Let’s go over hedge fund activity in other stocks similar to Parsley Energy Inc (NYSE:PE). These stocks are Qualys Inc (NASDAQ:QLYS), Rackspace Technology, Inc. (NASDAQ:RXT), New York Community Bancorp, Inc. (NYSE:NYCB), Relay Therapeutics, Inc. (NASDAQ:RLAY), Penske Automotive Group, Inc. (NYSE:PAG), National General Holdings Corp (NASDAQ:NGHC), and ICU Medical, Inc. (NASDAQ:ICUI).
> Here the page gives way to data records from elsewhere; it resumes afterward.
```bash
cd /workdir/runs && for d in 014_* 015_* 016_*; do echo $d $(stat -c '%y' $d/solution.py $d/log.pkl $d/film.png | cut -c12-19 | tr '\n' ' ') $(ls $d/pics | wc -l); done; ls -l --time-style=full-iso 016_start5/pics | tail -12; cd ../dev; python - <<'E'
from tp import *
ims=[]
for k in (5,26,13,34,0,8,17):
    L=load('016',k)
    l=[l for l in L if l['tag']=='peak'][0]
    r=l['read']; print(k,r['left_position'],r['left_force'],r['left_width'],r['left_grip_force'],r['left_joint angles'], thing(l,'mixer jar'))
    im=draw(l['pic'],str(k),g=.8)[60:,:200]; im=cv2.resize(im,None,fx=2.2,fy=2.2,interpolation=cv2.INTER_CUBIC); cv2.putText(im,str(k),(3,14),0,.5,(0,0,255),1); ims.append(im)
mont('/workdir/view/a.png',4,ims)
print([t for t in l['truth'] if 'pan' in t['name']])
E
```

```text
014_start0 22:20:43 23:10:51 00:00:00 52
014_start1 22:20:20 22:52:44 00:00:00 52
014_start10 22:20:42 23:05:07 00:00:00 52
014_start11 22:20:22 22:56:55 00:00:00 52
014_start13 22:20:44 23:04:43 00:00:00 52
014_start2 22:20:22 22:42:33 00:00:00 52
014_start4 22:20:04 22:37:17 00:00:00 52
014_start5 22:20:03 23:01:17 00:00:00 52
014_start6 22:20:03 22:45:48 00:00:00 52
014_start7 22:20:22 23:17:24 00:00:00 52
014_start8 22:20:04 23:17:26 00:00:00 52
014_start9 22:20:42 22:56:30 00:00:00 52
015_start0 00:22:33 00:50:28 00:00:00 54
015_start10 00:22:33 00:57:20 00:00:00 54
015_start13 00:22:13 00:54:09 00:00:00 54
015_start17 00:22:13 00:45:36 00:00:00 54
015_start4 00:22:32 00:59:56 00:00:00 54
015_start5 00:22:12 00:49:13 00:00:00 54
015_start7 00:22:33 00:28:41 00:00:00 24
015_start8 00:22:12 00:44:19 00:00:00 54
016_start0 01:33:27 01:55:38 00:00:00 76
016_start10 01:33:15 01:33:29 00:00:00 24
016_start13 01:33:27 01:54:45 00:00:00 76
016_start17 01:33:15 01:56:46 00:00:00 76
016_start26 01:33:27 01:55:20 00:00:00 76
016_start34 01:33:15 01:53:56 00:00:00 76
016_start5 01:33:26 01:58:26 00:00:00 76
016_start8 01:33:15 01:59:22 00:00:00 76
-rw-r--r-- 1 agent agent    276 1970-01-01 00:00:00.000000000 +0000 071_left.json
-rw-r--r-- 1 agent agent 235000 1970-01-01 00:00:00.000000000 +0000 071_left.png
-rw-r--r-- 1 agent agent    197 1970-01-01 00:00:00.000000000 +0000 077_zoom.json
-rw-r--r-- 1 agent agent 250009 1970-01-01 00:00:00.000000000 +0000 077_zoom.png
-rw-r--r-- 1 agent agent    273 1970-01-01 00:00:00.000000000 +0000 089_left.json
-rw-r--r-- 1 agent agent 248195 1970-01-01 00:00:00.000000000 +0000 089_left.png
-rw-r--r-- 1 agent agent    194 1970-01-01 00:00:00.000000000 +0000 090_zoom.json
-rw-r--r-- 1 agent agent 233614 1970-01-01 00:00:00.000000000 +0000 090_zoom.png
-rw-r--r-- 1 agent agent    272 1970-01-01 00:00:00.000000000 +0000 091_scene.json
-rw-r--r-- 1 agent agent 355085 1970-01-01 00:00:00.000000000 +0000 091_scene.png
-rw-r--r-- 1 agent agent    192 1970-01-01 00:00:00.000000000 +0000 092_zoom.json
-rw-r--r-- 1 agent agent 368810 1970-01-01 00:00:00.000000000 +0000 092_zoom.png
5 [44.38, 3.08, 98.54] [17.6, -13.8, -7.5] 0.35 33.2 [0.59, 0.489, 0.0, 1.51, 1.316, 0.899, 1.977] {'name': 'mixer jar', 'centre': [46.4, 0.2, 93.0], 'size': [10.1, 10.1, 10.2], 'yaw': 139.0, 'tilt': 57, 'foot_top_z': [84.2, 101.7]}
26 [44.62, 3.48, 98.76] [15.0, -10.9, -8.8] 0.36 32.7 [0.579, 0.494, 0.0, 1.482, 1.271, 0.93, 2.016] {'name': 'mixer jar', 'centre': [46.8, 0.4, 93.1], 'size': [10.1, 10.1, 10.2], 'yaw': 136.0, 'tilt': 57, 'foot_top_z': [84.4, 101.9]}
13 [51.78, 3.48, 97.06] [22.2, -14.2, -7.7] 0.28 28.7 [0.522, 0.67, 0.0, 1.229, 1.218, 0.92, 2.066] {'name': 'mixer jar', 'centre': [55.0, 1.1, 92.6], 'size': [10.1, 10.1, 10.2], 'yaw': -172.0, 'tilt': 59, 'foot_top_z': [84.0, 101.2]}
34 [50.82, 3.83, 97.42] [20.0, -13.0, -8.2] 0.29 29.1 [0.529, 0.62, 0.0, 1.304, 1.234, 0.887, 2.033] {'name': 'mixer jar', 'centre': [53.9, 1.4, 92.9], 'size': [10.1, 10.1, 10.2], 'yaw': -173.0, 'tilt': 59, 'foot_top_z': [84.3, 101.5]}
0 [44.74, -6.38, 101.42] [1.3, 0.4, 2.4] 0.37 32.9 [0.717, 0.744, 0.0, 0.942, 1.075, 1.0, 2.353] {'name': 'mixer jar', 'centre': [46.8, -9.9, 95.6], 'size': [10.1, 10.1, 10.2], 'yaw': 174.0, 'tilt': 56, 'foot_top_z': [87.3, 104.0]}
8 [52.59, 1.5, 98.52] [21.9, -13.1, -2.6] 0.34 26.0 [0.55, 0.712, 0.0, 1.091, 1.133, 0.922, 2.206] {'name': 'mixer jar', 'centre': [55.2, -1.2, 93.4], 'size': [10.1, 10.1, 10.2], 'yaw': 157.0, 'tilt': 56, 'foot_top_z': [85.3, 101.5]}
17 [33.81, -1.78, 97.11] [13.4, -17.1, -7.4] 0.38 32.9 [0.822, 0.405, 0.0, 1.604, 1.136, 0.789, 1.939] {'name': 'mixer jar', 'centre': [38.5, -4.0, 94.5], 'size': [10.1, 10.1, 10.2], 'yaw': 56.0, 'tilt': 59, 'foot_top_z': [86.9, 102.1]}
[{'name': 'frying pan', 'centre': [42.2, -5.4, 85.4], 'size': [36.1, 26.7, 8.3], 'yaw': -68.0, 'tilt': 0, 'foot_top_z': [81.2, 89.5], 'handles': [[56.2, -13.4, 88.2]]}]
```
This group of stocks’ market values are closest to PE’s market value.
Ticker | No of HFs with positions | Total Value of HF Positions (x1000) | Change in HF Position |
---|---|---|---|
QLYS | 19 | 114276 | -8 |
RXT | 15 | 143133 | 15 |
NYCB | 28 | 218403 | 0 |
RLAY | 18 | 733691 | 18 |
PAG | 18 | 107356 | -3 |
NGHC | 25 | 489741 | 8 |
ICUI | 31 | 295797 | -1 |
Average | 22 | 300342 | 4.1 |
View table here if you experience formatting issues.
As you can see these stocks had an average of 22 hedge funds with bullish positions and the average amount invested in these stocks was $300 million. That figure was $281 million in PE’s case. ICU Medical, Inc. (NASDAQ:ICUI) is the most popular stock in this table. On the other hand Rackspace Technology, Inc. (NASDAQ:RXT) is the least popular one with only 15 bullish hedge fund positions. Compared to these stocks Parsley Energy Inc (NYSE:PE) is more popular among hedge funds. Our overall hedge fund sentiment score for PE is 74.3. Stocks with higher number of hedge fund positions relative to other stocks as well as relative to their historical range receive a higher sentiment score. Our calculations showed that top 20 most popular stocks among hedge funds returned 41.3% in 2019 and outperformed the S&P 500 ETF (SPY) by 10 percentage points. These stocks returned 33.3% in 2020 through December 18th but still managed to beat the market by 16.4 percentage points. Hedge funds were also right about betting on PE as the stock returned 52.7% since the end of September (through 12/18) and outperformed the market by an even larger margin. Hedge funds were clearly right about piling into this stock relative to other stocks with similar market capitalizations.